A man is flying in a hot air balloon and realizes he is lost. He reduces his altitude and spots a man down below. He lowers the balloon further and shouts: "Excuse me, can you tell me where I am?" The man below says: "Yes, you're in a hot air balloon, hovering 30 feet above this field." "You must work in Technical Support," says the balloonist. "I do," replies the man. "How did you know?" "Well" says the balloonist, "everything you have told me is technically correct, but completely useless." The man below says: "You must be in management." "I am," replies the balloonist, "but how did you know?" "Well", says the man, "you don't know where you are, or where you're going, but you expect me to be able to help. You're still in the same position you were before we met, but now it's my fault."

Jokes from my Girlfriends

Q: What will Bill's favorite retail outlet be after his economic blueprint takes effect? A: Everything's $100.

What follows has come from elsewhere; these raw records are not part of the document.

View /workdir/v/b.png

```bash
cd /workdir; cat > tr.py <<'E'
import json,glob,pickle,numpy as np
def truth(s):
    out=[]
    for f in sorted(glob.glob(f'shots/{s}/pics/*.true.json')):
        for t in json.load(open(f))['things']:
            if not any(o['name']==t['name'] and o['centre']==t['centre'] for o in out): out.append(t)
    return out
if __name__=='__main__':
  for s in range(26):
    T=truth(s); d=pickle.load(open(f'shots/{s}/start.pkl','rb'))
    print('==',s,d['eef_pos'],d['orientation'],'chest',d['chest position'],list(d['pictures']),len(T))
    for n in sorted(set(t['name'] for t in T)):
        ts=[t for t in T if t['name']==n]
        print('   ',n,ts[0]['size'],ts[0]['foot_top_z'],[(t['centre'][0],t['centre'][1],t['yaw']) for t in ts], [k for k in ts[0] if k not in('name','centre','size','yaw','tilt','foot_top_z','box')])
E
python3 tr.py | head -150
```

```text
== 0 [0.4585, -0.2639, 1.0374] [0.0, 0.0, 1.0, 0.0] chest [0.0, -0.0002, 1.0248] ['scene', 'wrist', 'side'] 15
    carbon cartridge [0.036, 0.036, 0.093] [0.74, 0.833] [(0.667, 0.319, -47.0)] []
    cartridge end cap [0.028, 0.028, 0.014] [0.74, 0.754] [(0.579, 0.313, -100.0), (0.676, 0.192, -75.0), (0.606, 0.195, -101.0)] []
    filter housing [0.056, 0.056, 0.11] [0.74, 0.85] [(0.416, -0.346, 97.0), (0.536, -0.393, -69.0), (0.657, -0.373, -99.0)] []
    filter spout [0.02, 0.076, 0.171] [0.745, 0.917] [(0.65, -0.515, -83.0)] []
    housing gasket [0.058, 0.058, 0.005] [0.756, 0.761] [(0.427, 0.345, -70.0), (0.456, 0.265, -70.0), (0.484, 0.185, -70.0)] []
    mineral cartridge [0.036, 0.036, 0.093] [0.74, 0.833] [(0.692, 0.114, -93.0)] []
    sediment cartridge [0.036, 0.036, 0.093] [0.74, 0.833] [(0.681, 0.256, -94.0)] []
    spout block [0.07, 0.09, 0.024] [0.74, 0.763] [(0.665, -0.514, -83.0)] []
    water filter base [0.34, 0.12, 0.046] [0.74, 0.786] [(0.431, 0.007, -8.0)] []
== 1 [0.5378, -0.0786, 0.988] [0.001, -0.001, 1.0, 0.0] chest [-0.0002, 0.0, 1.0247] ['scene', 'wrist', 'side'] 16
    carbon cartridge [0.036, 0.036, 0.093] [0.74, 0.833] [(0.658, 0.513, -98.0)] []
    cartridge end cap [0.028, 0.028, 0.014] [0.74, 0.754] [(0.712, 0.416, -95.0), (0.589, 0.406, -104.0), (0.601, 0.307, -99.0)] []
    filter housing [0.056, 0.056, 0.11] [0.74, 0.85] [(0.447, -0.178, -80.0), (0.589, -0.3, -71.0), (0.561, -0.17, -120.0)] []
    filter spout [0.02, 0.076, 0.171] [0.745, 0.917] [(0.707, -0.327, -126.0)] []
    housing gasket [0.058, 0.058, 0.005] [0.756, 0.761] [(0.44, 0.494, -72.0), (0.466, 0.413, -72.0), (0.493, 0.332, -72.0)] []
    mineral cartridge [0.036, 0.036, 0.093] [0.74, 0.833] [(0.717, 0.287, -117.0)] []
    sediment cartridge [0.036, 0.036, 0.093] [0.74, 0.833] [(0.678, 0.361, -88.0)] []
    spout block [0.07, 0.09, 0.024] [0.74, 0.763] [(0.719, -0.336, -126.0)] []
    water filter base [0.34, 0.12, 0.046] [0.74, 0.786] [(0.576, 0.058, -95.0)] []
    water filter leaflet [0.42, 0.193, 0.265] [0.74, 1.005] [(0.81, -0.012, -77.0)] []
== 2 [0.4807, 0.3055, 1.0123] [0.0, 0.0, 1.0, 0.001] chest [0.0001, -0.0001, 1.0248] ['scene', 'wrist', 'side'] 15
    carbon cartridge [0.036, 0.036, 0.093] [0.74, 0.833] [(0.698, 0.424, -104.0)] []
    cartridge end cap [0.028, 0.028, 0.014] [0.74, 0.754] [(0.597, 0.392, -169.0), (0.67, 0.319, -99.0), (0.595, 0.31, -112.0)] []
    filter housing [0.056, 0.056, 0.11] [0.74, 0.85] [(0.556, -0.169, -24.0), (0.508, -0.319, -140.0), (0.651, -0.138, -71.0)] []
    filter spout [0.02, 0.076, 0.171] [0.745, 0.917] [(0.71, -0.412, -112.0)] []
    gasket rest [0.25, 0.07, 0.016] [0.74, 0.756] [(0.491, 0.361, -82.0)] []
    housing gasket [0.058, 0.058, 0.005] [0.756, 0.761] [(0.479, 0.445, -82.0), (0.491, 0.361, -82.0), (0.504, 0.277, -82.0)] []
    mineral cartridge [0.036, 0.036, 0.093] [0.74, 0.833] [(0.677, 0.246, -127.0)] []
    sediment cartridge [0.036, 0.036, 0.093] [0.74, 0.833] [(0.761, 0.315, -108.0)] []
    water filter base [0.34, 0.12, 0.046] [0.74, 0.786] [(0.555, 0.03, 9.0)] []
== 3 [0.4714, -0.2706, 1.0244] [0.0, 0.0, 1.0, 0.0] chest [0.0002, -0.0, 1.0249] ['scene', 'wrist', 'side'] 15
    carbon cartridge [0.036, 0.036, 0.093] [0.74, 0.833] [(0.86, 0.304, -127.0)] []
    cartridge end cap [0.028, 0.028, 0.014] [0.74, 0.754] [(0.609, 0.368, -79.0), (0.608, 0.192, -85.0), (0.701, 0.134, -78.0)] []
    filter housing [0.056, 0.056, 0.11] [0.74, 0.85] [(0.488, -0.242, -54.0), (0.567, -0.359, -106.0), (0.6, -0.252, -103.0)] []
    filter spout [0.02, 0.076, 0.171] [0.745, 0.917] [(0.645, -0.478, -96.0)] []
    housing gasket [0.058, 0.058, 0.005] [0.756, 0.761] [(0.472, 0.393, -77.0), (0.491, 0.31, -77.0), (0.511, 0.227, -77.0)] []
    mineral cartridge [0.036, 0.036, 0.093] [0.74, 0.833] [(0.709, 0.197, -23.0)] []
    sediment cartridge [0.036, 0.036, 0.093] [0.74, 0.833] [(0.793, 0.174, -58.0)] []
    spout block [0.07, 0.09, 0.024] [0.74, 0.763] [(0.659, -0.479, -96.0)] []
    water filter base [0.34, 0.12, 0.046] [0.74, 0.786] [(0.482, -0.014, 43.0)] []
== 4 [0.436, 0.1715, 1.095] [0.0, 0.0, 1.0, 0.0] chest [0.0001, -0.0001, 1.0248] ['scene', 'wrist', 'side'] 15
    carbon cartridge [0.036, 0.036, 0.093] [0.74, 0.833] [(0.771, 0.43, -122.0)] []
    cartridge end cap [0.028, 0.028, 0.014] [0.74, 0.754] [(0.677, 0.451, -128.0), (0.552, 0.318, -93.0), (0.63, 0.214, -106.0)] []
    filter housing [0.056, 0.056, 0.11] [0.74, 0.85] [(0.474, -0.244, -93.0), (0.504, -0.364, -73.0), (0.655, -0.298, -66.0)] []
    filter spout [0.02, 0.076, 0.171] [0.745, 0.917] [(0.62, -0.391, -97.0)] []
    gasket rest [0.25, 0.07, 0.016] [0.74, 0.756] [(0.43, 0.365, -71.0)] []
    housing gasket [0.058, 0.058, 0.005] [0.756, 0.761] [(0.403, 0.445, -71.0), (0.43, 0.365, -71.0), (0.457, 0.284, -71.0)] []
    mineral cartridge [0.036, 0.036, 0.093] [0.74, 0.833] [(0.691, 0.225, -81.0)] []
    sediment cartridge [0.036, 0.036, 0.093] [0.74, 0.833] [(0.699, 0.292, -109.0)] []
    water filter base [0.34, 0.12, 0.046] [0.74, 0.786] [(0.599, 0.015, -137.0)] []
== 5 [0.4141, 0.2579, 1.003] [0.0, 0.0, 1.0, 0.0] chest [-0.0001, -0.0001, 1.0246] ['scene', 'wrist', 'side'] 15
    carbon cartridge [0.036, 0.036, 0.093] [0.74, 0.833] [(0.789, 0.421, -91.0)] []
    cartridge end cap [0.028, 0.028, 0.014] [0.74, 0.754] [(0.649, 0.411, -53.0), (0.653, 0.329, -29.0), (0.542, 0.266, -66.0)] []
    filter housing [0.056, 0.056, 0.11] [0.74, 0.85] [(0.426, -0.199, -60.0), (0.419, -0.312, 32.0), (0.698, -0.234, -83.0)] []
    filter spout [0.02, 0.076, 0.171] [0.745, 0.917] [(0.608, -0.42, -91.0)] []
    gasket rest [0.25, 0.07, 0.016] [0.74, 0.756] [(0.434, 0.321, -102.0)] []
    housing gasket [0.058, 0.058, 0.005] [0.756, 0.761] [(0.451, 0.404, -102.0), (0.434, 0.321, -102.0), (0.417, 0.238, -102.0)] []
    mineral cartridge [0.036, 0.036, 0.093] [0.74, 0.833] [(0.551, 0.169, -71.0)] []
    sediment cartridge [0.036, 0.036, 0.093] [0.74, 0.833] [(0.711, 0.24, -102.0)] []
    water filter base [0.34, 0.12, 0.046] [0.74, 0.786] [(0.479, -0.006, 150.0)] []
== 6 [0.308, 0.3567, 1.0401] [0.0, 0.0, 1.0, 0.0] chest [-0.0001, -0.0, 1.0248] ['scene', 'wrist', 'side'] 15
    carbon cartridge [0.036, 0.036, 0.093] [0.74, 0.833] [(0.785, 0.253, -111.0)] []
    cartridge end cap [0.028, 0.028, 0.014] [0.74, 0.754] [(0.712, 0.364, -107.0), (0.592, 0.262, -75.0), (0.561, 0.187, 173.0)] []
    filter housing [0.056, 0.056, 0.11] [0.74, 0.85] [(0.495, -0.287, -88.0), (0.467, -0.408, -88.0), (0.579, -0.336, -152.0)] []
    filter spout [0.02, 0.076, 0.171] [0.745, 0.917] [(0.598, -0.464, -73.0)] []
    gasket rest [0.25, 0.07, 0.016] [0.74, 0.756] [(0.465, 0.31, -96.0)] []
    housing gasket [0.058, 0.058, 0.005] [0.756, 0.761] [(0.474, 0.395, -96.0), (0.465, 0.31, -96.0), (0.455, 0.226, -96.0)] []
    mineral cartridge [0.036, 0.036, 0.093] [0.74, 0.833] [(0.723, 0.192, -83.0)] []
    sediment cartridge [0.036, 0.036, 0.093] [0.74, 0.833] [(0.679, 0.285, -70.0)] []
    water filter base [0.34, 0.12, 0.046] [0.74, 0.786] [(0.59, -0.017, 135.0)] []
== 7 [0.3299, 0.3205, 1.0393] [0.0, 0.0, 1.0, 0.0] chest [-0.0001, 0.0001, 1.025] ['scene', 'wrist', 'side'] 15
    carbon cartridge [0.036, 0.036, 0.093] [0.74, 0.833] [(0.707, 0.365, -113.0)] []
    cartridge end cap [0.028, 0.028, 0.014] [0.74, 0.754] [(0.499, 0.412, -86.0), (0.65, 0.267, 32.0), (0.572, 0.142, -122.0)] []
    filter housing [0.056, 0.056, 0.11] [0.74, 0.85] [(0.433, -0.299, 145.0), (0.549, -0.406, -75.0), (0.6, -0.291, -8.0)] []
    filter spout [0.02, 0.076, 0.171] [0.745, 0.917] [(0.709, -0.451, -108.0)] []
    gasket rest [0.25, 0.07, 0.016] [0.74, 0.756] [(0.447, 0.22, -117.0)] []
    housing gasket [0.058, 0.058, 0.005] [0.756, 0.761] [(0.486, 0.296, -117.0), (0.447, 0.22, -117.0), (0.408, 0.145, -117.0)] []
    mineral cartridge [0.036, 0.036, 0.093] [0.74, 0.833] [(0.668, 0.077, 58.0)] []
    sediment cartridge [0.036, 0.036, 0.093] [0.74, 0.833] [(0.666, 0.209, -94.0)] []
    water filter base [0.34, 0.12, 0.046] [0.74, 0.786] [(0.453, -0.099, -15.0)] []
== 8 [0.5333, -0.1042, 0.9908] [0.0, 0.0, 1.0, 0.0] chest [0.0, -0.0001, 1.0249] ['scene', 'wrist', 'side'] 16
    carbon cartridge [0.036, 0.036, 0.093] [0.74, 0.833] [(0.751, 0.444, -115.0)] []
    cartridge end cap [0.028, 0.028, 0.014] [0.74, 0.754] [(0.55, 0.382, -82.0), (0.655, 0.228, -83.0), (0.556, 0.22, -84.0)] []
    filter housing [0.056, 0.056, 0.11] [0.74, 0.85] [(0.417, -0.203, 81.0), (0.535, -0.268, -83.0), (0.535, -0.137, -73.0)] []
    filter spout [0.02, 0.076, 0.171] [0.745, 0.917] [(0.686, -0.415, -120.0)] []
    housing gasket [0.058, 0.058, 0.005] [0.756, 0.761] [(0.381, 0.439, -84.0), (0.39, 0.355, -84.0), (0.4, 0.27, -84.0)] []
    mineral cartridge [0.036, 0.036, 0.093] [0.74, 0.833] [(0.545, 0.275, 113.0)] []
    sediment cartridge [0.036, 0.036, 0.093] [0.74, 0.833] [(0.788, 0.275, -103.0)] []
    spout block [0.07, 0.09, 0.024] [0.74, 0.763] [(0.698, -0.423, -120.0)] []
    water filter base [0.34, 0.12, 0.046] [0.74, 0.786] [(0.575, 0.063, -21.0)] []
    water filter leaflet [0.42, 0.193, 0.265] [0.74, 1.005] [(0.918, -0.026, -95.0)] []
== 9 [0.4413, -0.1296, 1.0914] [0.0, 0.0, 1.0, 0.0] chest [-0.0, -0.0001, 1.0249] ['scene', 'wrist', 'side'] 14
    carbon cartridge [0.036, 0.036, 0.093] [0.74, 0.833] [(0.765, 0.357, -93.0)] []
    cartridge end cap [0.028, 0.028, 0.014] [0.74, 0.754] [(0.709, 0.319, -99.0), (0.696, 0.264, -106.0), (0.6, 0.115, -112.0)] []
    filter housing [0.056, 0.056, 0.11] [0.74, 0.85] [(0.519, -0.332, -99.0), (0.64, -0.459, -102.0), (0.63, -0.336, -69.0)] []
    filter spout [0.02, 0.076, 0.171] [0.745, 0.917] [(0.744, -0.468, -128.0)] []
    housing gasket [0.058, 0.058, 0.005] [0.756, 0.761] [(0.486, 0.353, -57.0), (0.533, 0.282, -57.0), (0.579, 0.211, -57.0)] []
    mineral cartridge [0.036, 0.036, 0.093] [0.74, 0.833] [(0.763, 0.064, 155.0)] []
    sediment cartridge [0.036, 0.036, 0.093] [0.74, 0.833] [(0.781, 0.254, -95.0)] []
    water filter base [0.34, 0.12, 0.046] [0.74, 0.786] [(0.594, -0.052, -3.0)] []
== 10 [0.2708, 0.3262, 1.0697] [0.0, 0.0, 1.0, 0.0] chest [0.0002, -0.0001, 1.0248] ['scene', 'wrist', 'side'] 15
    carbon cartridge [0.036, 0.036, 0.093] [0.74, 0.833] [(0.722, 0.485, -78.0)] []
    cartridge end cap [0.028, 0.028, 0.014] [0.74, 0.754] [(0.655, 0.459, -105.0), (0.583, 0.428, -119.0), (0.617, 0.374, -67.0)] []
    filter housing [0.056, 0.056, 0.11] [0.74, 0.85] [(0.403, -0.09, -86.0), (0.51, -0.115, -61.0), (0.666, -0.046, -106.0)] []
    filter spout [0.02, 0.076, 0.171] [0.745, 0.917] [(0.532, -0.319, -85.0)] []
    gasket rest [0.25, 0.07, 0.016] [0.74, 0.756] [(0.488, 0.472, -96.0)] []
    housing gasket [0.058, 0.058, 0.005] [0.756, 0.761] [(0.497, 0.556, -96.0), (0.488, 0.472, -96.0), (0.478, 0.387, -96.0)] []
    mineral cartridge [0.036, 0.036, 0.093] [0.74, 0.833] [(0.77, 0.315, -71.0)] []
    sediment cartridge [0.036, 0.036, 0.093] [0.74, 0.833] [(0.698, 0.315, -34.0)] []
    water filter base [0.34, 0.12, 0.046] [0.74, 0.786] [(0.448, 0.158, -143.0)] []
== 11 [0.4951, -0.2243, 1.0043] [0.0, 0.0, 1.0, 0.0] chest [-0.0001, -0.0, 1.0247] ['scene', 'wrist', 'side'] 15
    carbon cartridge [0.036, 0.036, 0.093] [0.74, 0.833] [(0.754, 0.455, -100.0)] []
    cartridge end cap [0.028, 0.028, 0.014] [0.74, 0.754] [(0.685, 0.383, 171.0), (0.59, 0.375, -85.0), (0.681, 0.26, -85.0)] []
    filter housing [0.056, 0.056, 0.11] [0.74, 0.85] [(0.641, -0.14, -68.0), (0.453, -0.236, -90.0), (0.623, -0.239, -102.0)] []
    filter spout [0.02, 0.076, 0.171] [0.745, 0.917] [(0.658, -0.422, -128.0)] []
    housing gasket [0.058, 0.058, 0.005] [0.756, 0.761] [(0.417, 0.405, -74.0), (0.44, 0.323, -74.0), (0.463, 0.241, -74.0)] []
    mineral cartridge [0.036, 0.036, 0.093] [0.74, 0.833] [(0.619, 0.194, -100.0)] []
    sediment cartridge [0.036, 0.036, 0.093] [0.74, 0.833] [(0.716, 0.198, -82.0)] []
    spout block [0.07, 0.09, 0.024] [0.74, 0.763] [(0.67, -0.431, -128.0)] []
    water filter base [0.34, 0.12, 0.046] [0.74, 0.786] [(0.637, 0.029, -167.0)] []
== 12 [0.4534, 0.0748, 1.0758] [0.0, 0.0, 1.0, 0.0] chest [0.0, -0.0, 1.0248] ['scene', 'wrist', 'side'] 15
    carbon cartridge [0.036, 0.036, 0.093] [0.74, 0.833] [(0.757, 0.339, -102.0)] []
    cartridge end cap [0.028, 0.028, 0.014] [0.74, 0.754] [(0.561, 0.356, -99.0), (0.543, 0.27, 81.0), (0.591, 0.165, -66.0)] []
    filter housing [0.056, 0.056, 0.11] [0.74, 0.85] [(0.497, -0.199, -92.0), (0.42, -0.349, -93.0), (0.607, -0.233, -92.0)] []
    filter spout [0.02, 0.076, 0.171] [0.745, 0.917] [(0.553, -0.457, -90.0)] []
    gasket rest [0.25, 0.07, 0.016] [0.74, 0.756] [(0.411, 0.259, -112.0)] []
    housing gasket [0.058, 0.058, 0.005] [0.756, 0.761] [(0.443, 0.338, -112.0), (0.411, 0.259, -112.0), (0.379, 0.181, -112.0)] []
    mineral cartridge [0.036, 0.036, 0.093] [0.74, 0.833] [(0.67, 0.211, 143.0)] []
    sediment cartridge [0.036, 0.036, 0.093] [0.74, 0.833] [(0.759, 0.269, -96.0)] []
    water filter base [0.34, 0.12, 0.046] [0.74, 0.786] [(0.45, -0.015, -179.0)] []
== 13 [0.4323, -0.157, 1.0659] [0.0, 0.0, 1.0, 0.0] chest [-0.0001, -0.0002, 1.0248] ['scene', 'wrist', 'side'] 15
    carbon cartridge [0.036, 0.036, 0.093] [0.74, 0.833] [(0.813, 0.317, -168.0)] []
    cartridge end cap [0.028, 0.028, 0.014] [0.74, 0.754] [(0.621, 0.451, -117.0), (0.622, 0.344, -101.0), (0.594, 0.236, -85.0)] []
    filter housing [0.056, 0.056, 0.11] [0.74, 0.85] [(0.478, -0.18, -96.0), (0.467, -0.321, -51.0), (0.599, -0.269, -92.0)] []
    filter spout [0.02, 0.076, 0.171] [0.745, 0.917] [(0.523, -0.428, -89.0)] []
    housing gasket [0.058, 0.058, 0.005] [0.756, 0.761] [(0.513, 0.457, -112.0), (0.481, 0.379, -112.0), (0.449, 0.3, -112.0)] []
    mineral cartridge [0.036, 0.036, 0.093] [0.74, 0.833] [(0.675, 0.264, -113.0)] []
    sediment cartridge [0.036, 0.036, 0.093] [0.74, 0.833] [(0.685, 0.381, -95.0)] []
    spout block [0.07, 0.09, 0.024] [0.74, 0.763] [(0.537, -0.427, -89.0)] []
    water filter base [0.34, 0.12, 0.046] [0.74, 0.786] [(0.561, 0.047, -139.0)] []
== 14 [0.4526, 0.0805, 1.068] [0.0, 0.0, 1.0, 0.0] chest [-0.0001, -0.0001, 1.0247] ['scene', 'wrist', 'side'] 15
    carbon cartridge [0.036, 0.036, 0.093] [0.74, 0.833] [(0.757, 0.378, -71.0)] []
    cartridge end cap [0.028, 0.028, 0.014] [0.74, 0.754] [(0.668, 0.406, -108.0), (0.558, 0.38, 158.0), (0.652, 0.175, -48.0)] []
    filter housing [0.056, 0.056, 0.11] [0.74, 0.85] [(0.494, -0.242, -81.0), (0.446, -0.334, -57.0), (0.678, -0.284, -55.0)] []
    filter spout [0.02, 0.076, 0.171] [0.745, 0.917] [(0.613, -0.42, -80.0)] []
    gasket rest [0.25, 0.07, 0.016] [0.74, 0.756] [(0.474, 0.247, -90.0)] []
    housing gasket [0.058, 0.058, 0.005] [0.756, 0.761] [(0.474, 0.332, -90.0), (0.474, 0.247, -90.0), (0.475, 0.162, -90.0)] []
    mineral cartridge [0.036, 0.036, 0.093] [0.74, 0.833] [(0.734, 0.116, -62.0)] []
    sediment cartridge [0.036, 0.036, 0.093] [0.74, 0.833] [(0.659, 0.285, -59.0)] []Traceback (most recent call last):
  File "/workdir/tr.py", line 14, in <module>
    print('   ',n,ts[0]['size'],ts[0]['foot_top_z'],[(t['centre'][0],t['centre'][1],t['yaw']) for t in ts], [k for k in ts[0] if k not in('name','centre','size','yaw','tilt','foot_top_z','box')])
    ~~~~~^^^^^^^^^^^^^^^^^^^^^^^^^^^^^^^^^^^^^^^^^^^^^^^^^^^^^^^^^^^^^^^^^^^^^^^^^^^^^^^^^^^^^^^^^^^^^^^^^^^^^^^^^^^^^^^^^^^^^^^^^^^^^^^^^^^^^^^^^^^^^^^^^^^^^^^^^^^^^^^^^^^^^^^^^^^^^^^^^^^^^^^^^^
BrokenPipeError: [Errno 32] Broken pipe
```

Two newfies walked into a pet store. The first says "I want four budgies." Salesman-certainly sir, would you like two male and two female or all male or all female? Newfie-I don't care. I just want 4 budgies! Salesman-certainly sir, what color would you like? We have yellow, blue, gr... Newfie - I don't care what color they are, just put four budgies in a box for me. Is that too hard? Salesman - O.K. O.K. The two newfies pay for the budgies and leave. They drive out to this high cliff in Newfoundland and the first newfie reaches in the box and pulls out two of the birds, grasps them firmly and jumps off the cliff while flapping his arms. Of course he SPLATS at the bottom. The second newfie looks down at his friend's twisted remains and says "What a shame. this budgie jumping isn't all it's cracked up to be!"